PMA’s International Council recently met in Mumbai, India’s commercial capital. Together with PMA members from every continent, we studied the country’s produce distribution and marketing through tours, meetings, and discussions with Indian leaders. This was research by observation, seeing a very different world and trying to make sense of its opportunities.
Trying to make sense of the massively complex social and economic values in this country of more than 1 billion people is daunting. It is mysterious, it defies labeling. But don’t for a moment think India won’t grow in power and influence on our global industry.
We were all products of Western education and culture raised on rational thought. Order, symmetry, and reason rule our thinking and our business practices. How would we respond to what A Passage to India author E.M. Forster called India’s “muddle,” and others have called a study in contrasts or organized chaos?
Consider these Indian snapshots:
• The economy has been averaging 8.5 percent growth per year
• It is currently the world’s largest producer of fruit and the second largest producer of vegetables (China is first)

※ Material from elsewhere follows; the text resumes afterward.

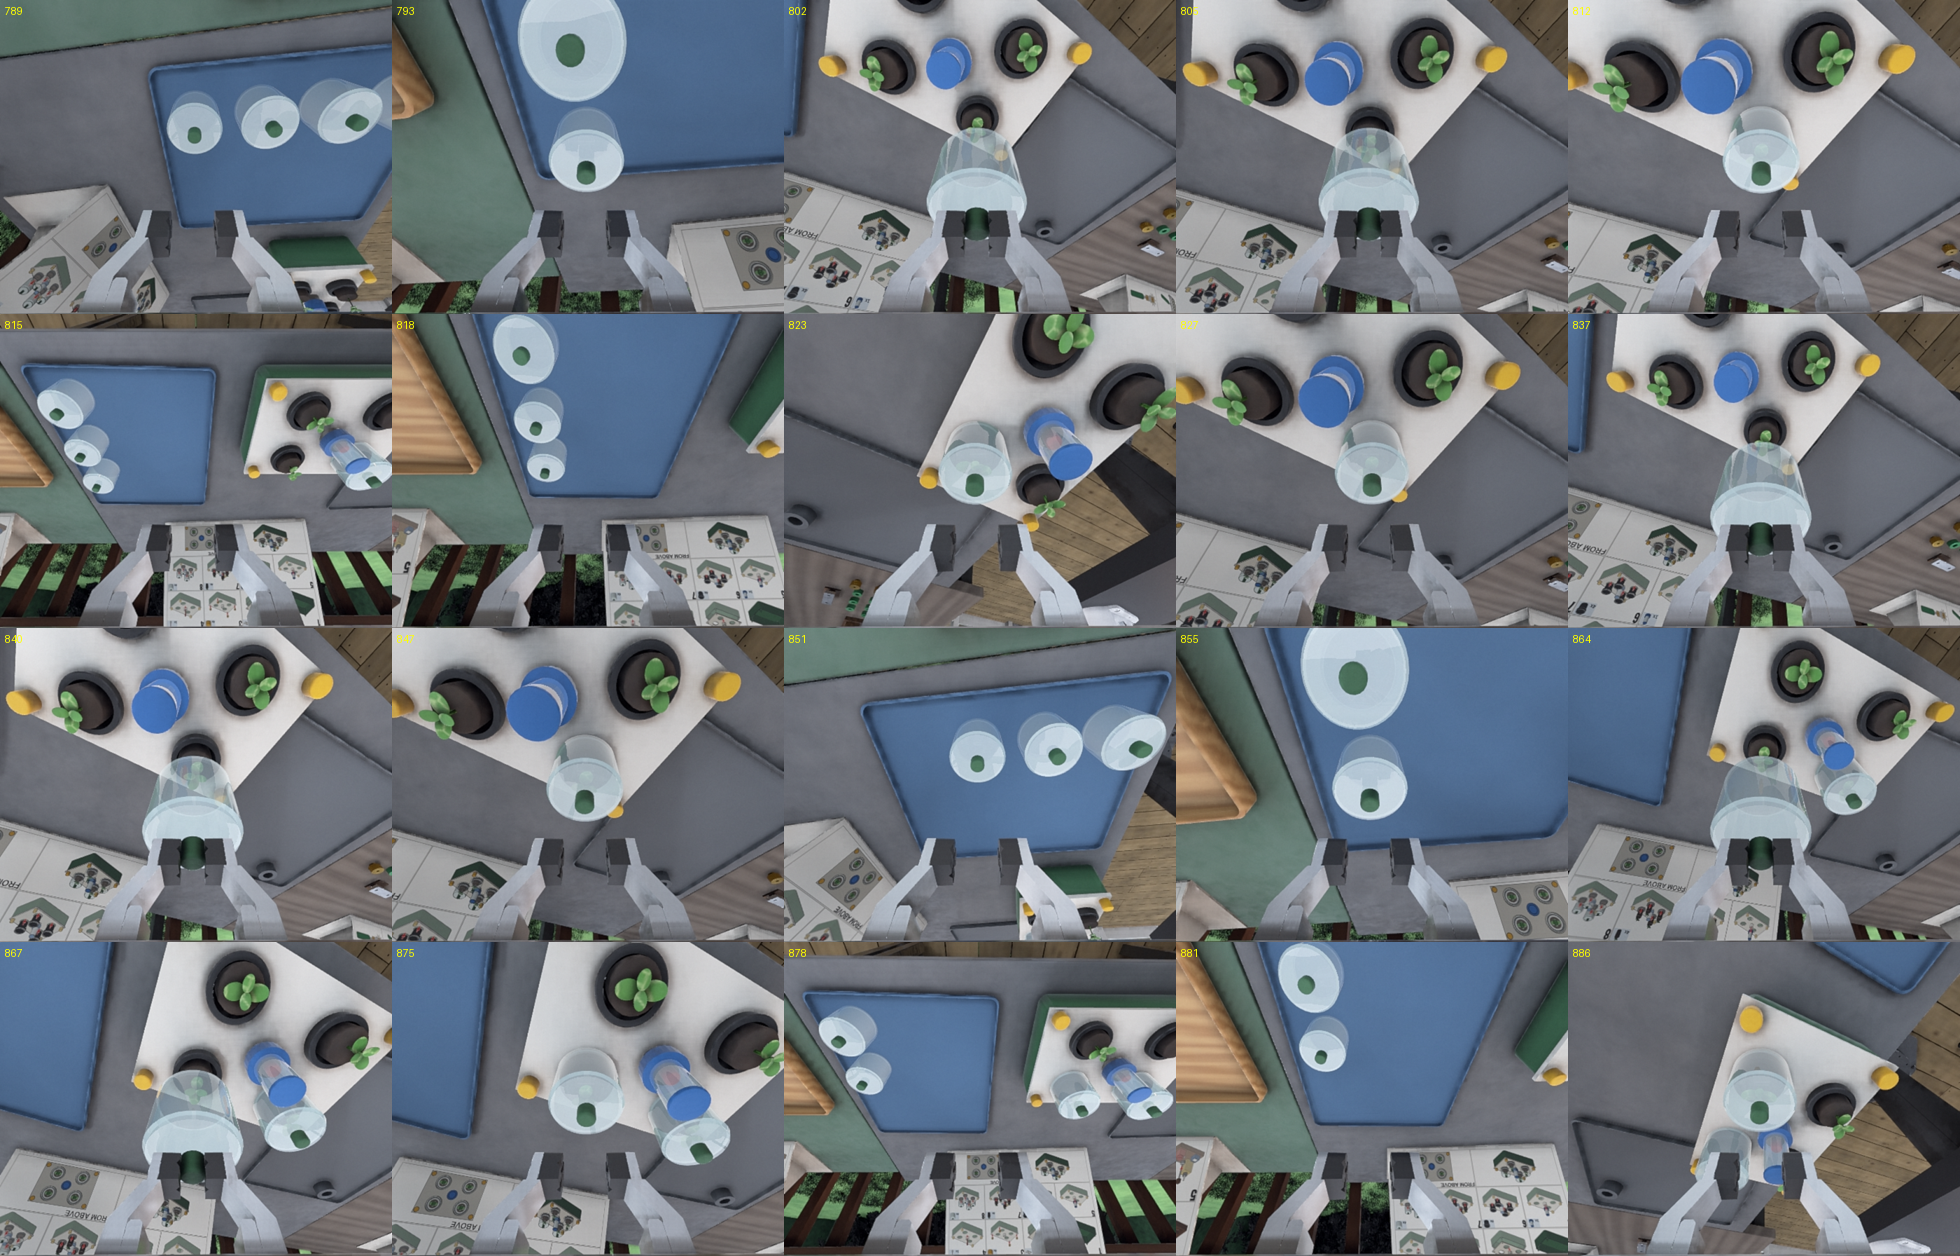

• Its high-quality grape exports (certified by GlobalGAP) now compete late season in European markets with established southern hemisphere producers
• 80 percent of Indian produce imports are apples; the U.S. supplies 1/3 of those
• India has the world’s largest vegetarian population
The Vashi wholesale market near Mumbai is a massive sprawling place where horns honk as trucks, boys pushing carts and others carrying baskets filled with produce jostle for a place on the narrow paths between buildings. Multicolored, highly decorated trucks back up to decrepit concrete loading docks to offload pineapples, grapes, onions, garlic and more. The items are piled high on the truck and are offloaded by men with large baskets — three feet wide by one foot deep. They stack as much as they can from the truck into the basket and then make their winding way, basket on head, through a mass of humanity to the stall of the wholesaler. You’re hard-pressed to find corrugated or plastic packaging.
When the hauler gets to a stall, the basket is unloaded — usually onto the concrete floor — and the produce is piled up for sale. Then a strange “covered hand” ritual often takes place, with buyer and seller making and accepting or rejecting the offer to buy by placing their hands together under a cloth and using hand signals nobody else can see to make the deal!
Trash is everywhere in the market, dogs are common, and someone remarked that a U.S. food inspector coming close to this market would be in shock. A foreman stands knee-deep in a huge pile of onions on the floor being sorted by women, dressed in colorful saris and seated on their ankles as he shouts direction. But return late in the day, and you will find everything tidied up; the muddle has disappeared, magically.
Markets like these will likely go through 50 years worth of upgrading in the next five to 10 years if they’re to meet the demands of the growing retail and foodservice sector. The incoming trucks were completely without refrigeration as were most of the market vendors themselves. I’d estimate 98+ percent of the produce didn’t see the inside of a cooler. Labor is everywhere; work is done by hand.
Organized retail outlets comprise less than 3 percent of the consumer food market today but staggering expansion is planned. A Reliance Fresh store (around 12,000 square feet) is one of 500 now operating in India with thousands more in the works by 2010. The produce was clean and merchandised well. The much larger, 2-level HyperCity store showcased produce near the entrance with lots of fresh-cut produce (cut in the store’s backroom), and multiple freestanding wooden bin displays for the rest of the bulk product. The manager of HyperCity talks enthusiastically about plans for another two dozen stores to be added soon.
Demographic trends are with the retailers. The working population and household disposable income are growing fast. There are many more working couples, and younger professionals are savvy about global brands and the Western shopping experience. But to get there will require massive investments in public and private infrastructure: good roads, refrigerated storage, and transportation, packaging enhancements, training and more.
Making sense of — and money from — Forster’s “muddle” is where leading companies are heading. Just days after our visit, one of our host companies, the agribusiness giant Mahindra, along with South African global fruit marketer Capespan announced a 12-month pilot project to investigate forming a long-term joint venture. The goals are lofty, yet they focus keenly on the critical needs of the Indian marketplace: technical support to farmers, developing import and export capabilities, and acting “as a receiver, handler, and distributor of selected produce into the emerging retail and foodservice sector.”
In China two years ago, our PMA group saw the marvels of modernization. There, the pace of change is amazing as the government decides, then acts, brushing people out of the way, carving new freeways and railways where before there were houses. The development comes first, people second. India is a democracy, though, and the pace of infrastructural development has been painfully slow.
Then I remembered the metaphor one Indian produce leader shared: “India is like an elephant: difficult to see all at once, moving slowly, with a vegetarian diet. But when it runs, look out — it is unstoppable.”